Udah selesai baru kita pindah ke kota bandung -saya berhenti di tahap ini dan memilih bayar-
  • Bikin surat pengantar dan master data (untuk Kartu Keluarga) dari RT dan RW di Bandung
  1. beli blanko dan map di dinas kependudukan kota Bandung.
  2. Isi surat permohonan izin tinggal yang ditujukan kepada Walikota Bandung
  3. Bikin surat jaminan tempat tinggal yang ditandatangani oleh RT, RW, Kelurahan, dan Kecamatan
  4. Lampirkan surat keterangan pindah dari kota asal
  5. Lampirkan SKCK dari kepolisian kota asal
  6. Bikin surat keterangan jaminan kerja dari kantor yang diketahui oleh lurah dan camat tempat kita tinggal. Kalau wiraswasta cukup keterangan berpenghasilan.
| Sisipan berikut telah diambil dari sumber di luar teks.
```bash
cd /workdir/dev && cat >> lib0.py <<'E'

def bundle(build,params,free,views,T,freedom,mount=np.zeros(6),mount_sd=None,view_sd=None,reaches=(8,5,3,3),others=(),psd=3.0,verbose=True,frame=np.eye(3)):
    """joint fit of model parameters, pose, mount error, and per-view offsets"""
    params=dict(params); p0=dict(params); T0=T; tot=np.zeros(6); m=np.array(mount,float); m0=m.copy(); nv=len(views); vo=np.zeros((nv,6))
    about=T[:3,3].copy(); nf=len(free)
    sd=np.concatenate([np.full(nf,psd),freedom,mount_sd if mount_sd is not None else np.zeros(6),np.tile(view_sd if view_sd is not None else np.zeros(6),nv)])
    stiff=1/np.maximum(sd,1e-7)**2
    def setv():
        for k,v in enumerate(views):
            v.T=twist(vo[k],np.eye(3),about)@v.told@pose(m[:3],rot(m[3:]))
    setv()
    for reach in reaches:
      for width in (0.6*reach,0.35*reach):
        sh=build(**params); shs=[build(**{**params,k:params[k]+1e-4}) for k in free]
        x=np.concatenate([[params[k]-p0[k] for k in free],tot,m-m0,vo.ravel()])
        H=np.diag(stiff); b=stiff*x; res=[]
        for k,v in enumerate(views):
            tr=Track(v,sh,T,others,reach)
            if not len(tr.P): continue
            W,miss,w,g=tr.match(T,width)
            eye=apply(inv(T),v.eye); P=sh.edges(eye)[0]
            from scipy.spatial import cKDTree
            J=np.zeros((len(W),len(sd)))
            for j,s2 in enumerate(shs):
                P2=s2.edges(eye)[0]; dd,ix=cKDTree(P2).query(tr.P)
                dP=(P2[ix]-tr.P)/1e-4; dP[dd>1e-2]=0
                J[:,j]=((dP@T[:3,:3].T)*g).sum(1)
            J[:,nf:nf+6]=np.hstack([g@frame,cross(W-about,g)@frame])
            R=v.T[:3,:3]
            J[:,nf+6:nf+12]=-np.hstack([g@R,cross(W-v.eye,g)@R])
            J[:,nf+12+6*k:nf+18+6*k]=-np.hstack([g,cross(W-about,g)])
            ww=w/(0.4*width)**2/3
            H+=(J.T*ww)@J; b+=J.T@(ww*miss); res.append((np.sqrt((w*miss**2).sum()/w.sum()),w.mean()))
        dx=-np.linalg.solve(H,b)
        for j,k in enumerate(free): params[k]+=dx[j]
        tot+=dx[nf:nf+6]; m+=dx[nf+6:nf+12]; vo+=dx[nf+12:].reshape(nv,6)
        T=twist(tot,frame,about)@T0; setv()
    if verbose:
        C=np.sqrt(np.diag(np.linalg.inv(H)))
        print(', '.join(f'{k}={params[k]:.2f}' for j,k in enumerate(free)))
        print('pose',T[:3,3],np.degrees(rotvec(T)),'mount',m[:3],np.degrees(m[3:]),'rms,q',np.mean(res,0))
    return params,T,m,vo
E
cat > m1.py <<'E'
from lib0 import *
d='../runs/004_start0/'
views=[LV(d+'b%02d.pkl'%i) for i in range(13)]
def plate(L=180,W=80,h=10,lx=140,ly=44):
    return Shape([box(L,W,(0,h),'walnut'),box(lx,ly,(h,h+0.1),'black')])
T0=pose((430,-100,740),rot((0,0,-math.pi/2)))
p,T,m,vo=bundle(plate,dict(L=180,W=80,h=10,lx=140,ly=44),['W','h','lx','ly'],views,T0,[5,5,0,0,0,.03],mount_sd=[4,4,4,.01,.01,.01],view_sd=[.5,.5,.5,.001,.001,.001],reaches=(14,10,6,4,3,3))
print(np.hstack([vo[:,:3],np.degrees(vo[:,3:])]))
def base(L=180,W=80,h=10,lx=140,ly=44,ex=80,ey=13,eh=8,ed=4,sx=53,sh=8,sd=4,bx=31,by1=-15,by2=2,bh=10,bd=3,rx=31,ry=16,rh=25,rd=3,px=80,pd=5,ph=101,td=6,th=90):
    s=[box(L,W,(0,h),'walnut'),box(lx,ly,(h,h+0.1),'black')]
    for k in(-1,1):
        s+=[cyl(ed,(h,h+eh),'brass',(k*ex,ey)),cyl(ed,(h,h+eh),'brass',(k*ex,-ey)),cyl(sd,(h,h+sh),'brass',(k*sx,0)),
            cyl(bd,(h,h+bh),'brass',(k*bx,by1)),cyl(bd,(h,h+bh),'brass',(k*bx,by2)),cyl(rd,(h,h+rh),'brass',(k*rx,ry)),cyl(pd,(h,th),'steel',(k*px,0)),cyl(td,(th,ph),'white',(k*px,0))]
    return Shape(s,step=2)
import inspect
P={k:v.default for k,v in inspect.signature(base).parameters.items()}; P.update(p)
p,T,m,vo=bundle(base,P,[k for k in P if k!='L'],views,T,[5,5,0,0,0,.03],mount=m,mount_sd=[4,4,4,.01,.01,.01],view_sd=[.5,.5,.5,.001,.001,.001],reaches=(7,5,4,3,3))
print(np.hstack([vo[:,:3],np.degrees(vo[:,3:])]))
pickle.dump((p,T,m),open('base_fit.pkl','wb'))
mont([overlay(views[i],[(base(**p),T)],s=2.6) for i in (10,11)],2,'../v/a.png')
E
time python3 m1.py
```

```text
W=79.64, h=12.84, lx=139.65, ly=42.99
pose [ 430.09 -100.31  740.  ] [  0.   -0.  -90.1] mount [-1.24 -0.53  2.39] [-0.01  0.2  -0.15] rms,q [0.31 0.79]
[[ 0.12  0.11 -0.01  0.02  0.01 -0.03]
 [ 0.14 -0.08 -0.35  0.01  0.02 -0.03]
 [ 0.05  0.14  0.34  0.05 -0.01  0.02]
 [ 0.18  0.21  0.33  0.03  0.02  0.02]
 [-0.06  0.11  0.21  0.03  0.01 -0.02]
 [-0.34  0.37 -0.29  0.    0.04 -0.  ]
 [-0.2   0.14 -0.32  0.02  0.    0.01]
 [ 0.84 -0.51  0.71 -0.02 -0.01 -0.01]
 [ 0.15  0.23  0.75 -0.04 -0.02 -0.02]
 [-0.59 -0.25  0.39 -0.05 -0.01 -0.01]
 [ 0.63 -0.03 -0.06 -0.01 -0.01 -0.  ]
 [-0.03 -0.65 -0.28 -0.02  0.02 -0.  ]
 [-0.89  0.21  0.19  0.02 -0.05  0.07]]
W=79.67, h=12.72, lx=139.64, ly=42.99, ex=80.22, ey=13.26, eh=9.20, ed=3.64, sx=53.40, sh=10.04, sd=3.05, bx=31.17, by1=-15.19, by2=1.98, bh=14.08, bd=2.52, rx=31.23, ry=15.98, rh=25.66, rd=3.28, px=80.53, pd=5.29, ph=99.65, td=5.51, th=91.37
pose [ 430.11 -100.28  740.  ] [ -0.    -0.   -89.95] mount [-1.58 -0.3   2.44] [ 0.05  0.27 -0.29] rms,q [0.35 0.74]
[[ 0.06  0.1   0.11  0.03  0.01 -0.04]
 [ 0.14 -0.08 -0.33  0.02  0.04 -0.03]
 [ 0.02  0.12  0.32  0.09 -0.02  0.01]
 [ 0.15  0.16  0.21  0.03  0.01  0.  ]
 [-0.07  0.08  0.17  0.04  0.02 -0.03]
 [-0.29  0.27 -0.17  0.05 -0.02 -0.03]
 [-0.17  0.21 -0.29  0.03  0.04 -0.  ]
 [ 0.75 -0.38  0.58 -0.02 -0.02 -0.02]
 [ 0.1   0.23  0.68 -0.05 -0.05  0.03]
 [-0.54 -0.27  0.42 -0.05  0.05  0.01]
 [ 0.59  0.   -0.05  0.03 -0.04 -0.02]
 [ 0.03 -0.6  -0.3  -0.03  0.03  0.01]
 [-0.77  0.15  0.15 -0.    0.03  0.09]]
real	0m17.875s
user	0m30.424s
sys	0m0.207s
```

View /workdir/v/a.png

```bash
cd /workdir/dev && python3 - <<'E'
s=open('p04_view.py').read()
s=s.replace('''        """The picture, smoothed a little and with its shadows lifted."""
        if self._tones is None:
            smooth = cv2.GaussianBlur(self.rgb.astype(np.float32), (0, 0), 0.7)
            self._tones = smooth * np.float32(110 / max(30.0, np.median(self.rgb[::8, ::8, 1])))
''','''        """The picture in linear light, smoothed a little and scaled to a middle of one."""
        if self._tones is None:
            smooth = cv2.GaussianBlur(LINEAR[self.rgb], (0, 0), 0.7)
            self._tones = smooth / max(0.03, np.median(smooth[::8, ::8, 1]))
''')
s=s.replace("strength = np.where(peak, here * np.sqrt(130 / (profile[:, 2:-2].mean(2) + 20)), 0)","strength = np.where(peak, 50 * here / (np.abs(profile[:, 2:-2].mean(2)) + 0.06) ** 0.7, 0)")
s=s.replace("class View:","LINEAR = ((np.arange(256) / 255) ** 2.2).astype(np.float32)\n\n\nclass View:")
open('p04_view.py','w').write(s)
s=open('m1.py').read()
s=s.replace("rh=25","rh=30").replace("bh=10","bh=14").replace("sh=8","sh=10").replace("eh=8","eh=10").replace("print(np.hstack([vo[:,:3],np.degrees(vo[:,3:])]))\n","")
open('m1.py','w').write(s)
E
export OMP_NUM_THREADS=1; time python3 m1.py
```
  7. Fotokopi akte kelahiran
  8. Fotokopi surat nikah bagi yang sudah menikah
  9. Foto 2 x 3 = 3 buah
Jadinya satu minggu-an
  • Setelah dapat surat izin menetap bawa deh ke Kelurahan beserta surat pengantar dan master data dari RT RW Bandung. Tunggu paling lama 14 hari.
Tips:
  • Ga tau siapa Bapak/ibu RT nya? Tanya tukang warung.
  • ga tau siapa pejabat RW? tanya sama pejabat RT.
  • Pejabat RT dan RW paling enak didatangi 30 menit setelah isya. Kemungkinan besar ada di rumah. Bikin surat pengantar dari RT RW nya sekaligus aja buat jaminan tempat tinggal, berpenghasilan, dll.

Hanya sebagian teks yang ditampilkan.